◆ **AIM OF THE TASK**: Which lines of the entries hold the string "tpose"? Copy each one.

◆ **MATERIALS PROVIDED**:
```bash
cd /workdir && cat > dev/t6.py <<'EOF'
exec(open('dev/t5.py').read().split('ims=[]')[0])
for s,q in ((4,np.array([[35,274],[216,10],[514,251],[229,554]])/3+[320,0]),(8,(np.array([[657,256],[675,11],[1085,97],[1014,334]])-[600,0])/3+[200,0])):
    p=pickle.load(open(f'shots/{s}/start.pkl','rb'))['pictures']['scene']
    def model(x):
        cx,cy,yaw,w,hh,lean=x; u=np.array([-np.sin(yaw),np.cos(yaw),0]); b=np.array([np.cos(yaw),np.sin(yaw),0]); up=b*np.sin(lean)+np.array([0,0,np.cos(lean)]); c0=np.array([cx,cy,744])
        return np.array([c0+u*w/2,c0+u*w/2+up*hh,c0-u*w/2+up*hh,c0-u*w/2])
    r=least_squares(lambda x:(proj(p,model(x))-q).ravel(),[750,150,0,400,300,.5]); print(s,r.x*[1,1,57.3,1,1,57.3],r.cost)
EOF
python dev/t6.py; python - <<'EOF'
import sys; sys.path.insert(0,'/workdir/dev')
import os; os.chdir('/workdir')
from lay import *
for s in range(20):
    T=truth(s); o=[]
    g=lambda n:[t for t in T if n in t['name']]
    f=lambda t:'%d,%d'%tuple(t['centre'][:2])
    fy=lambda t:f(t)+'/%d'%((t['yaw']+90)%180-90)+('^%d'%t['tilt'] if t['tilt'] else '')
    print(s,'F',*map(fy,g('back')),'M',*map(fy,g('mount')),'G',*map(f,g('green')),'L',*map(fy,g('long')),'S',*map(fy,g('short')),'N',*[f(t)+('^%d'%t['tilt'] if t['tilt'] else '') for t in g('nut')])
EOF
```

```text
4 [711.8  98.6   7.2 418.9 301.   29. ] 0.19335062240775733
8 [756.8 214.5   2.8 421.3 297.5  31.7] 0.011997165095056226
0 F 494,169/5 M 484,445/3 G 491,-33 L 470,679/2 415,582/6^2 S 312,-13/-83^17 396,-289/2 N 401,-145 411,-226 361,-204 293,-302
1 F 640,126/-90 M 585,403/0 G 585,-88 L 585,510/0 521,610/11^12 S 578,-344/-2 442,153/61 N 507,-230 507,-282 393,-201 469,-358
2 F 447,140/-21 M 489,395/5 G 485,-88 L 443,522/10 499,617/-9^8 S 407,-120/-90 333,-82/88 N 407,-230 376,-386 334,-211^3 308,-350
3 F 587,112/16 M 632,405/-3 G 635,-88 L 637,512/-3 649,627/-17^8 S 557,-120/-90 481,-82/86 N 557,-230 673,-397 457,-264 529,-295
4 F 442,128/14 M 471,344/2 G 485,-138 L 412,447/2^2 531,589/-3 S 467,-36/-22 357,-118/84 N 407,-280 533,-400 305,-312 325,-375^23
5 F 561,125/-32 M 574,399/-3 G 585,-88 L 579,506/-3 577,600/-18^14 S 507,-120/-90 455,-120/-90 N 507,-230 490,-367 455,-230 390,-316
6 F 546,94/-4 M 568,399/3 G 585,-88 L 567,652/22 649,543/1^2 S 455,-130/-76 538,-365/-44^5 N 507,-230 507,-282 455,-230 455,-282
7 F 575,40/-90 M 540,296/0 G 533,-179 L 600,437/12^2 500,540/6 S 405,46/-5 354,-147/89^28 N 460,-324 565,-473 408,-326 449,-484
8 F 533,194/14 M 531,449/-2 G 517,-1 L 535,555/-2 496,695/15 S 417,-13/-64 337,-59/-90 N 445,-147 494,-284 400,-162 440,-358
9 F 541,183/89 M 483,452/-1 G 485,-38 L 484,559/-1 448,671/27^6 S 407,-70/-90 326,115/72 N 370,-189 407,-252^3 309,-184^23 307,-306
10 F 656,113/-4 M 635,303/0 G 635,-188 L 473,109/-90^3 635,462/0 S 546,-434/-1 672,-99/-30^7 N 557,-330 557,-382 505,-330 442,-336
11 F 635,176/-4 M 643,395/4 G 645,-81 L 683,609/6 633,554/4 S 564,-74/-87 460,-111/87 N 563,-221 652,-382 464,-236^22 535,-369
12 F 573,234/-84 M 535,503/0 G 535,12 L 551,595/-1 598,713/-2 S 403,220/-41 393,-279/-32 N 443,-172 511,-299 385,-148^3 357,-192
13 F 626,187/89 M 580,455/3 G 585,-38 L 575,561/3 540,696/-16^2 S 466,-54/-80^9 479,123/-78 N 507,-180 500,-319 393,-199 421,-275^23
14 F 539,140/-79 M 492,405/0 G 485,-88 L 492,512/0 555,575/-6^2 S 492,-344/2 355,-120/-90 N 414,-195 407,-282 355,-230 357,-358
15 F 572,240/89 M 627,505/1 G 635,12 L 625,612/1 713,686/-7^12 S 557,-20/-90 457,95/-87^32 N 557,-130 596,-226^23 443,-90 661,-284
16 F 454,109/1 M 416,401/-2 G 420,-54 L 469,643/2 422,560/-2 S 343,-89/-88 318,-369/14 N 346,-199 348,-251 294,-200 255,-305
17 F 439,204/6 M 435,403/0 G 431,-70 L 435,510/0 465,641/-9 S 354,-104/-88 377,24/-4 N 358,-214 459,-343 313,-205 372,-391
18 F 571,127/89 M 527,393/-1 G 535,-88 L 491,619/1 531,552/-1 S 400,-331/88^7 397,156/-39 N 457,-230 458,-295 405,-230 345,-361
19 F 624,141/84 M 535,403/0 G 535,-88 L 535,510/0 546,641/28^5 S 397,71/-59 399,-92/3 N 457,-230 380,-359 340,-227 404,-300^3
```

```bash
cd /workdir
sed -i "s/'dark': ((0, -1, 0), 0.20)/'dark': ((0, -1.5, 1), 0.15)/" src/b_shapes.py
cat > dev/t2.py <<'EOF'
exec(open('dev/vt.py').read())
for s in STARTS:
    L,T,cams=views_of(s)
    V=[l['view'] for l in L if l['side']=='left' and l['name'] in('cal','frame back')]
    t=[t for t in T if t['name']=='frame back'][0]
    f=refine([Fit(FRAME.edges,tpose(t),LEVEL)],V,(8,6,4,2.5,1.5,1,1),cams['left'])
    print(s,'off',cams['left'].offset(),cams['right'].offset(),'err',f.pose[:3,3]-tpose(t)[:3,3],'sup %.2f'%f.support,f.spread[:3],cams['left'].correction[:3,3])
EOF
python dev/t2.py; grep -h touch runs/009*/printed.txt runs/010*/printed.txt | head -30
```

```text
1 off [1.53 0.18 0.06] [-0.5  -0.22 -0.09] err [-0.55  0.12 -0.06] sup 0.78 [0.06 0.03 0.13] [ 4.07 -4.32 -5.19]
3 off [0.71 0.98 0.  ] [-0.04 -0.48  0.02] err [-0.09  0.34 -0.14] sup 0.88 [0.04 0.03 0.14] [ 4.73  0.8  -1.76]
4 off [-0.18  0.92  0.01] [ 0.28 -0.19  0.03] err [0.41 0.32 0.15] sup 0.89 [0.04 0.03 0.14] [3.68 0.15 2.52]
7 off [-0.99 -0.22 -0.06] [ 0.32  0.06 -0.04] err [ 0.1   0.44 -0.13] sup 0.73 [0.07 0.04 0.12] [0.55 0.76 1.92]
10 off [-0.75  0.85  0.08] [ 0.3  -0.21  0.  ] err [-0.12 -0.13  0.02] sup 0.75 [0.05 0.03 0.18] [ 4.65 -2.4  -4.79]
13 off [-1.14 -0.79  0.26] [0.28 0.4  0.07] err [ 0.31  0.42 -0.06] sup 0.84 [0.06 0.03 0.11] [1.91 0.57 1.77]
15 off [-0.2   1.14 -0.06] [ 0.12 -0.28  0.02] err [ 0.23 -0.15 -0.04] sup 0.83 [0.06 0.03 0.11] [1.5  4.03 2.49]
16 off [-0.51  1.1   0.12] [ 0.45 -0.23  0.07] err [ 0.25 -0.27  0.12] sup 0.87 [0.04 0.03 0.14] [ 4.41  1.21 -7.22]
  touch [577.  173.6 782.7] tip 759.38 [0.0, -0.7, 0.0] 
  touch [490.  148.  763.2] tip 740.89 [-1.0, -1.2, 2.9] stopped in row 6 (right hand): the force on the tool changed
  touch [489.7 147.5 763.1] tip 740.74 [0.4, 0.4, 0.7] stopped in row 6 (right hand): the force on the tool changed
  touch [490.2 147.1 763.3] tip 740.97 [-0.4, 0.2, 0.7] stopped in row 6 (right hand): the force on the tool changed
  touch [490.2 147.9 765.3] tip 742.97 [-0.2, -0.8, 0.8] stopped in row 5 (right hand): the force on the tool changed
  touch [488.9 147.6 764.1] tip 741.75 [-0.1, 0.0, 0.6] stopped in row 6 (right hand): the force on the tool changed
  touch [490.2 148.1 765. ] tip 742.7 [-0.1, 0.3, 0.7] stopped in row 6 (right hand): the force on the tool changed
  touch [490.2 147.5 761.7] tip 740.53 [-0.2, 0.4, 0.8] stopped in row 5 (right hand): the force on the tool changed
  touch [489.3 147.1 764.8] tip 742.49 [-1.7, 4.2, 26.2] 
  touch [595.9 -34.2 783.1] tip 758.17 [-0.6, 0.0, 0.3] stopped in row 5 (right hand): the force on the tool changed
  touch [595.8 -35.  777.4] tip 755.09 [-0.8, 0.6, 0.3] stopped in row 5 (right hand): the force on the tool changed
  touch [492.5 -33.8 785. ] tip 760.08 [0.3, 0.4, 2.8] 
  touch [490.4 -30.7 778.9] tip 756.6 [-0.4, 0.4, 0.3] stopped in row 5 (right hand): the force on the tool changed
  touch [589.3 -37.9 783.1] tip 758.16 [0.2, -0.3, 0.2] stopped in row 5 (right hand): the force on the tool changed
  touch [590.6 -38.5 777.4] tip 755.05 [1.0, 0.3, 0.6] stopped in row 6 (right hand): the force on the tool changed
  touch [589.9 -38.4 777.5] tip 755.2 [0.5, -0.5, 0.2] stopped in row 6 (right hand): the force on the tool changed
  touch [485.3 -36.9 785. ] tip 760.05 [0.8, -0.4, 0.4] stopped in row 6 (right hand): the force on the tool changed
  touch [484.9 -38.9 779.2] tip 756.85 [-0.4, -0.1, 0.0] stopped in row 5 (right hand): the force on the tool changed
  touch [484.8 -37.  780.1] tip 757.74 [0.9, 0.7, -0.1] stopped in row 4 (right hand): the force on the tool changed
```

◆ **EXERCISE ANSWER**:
    f=refine([Fit(FRAME.edges,tpose(t),LEVEL)],V,(8,6,4,2.5,1.5,1,1),cams['left'])
    print(s,'off',cams['left'].offset(),cams['right'].offset(),'err',f.pose[:3,3]-tpose(t)[:3,3],'sup %.2f'%f.support,f.spread[:3],cams['left'].correction[:3,3])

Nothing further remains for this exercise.